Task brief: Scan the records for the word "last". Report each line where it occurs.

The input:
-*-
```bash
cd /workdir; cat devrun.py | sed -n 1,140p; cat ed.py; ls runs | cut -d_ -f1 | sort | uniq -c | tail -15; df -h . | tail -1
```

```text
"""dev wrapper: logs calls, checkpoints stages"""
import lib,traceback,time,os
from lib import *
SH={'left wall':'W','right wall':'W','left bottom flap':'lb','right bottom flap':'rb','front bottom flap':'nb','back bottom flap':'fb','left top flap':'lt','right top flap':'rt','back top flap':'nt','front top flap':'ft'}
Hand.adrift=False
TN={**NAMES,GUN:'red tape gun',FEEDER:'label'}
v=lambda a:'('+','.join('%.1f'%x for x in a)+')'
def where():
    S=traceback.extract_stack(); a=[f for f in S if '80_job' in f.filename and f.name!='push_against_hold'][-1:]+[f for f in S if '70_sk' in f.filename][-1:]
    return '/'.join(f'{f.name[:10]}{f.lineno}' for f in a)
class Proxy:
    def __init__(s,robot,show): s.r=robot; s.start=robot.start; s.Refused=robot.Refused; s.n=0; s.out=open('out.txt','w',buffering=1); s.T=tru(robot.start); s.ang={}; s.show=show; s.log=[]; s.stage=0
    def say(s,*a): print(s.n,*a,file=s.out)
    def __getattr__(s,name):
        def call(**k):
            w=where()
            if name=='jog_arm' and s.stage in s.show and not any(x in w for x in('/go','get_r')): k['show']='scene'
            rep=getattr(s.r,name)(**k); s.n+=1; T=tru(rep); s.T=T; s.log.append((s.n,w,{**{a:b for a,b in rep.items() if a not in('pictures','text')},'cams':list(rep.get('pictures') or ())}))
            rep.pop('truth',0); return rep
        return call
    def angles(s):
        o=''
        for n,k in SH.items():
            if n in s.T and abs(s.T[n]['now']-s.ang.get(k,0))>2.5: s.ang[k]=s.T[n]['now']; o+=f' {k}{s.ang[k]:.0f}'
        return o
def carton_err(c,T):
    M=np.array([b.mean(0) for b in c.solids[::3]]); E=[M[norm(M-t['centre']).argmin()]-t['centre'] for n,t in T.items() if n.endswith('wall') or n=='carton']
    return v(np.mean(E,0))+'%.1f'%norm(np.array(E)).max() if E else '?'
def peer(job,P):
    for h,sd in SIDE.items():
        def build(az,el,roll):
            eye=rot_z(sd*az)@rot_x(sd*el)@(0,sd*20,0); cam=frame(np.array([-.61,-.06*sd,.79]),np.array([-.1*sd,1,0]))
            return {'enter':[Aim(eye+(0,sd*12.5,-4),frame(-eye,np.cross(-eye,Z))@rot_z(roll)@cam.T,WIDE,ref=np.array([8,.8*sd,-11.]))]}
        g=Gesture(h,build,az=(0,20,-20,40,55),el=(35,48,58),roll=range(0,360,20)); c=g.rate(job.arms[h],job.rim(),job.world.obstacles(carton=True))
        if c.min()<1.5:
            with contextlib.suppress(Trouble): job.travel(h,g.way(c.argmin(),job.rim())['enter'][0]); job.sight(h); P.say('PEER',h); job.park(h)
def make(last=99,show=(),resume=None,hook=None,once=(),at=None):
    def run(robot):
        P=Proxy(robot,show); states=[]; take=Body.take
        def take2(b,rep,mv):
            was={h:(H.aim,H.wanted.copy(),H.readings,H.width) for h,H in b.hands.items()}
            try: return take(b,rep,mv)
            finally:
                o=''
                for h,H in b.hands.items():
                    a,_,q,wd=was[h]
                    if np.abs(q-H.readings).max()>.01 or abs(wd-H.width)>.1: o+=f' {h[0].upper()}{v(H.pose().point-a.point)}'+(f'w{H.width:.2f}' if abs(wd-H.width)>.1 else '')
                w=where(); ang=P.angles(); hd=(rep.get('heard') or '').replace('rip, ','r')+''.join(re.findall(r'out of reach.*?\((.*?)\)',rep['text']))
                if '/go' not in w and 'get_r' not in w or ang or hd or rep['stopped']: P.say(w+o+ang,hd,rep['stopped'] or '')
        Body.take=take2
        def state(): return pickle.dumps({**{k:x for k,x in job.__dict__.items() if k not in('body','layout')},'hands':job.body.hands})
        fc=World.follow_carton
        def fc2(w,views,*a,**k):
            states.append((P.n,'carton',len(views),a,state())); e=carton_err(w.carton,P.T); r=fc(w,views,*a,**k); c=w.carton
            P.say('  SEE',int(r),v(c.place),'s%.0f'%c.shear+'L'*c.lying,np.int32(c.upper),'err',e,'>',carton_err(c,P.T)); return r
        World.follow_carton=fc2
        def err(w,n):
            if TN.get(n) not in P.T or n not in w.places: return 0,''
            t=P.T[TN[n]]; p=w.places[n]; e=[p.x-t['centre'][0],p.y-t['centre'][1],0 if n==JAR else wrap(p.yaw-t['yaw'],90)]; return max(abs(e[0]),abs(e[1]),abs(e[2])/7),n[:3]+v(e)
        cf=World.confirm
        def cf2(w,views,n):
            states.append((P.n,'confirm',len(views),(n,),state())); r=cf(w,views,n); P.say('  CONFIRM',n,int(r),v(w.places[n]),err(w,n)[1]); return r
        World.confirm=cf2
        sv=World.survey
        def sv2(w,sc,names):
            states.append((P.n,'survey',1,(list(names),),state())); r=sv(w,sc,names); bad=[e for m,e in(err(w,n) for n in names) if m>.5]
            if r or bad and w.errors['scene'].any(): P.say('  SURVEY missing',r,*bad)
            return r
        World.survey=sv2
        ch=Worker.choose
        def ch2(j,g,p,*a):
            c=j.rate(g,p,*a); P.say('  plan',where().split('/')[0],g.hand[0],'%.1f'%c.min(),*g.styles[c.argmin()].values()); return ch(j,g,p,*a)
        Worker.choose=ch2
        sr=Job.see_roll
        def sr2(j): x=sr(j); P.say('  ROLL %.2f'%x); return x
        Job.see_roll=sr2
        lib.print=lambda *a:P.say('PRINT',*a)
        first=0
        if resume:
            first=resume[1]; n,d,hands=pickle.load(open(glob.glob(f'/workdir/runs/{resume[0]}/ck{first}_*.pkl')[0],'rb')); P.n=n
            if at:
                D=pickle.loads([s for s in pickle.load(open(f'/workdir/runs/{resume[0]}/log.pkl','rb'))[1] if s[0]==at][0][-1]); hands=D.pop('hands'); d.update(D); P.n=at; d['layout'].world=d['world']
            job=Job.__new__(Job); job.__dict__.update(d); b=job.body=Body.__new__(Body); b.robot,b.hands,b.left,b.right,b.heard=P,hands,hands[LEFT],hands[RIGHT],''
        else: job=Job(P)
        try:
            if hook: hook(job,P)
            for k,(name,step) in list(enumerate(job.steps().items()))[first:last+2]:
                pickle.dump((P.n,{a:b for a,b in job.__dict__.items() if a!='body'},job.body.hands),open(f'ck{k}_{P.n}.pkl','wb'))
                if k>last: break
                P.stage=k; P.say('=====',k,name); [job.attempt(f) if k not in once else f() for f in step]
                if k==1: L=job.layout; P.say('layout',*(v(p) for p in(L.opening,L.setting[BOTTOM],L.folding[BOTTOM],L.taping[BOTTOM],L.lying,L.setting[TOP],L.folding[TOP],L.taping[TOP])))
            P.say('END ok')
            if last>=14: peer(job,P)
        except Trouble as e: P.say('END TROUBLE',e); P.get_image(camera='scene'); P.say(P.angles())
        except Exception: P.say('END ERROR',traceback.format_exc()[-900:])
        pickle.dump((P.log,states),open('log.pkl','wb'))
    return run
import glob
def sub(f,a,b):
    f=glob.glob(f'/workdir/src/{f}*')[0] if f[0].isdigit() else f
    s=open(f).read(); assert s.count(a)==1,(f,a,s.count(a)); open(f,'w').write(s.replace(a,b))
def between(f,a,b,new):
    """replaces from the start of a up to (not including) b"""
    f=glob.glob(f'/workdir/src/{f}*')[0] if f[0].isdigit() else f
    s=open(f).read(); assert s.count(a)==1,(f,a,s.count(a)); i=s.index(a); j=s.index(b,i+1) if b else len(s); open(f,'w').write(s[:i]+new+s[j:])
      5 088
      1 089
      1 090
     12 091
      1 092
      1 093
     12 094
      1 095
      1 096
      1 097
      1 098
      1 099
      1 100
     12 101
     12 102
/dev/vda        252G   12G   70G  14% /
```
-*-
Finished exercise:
def make(last=99,show=(),resume=None,hook=None,once=(),at=None):
            for k,(name,step) in list(enumerate(job.steps().items()))[first:last+2]:
                if k>last: break
            if last>=14: peer(job,P)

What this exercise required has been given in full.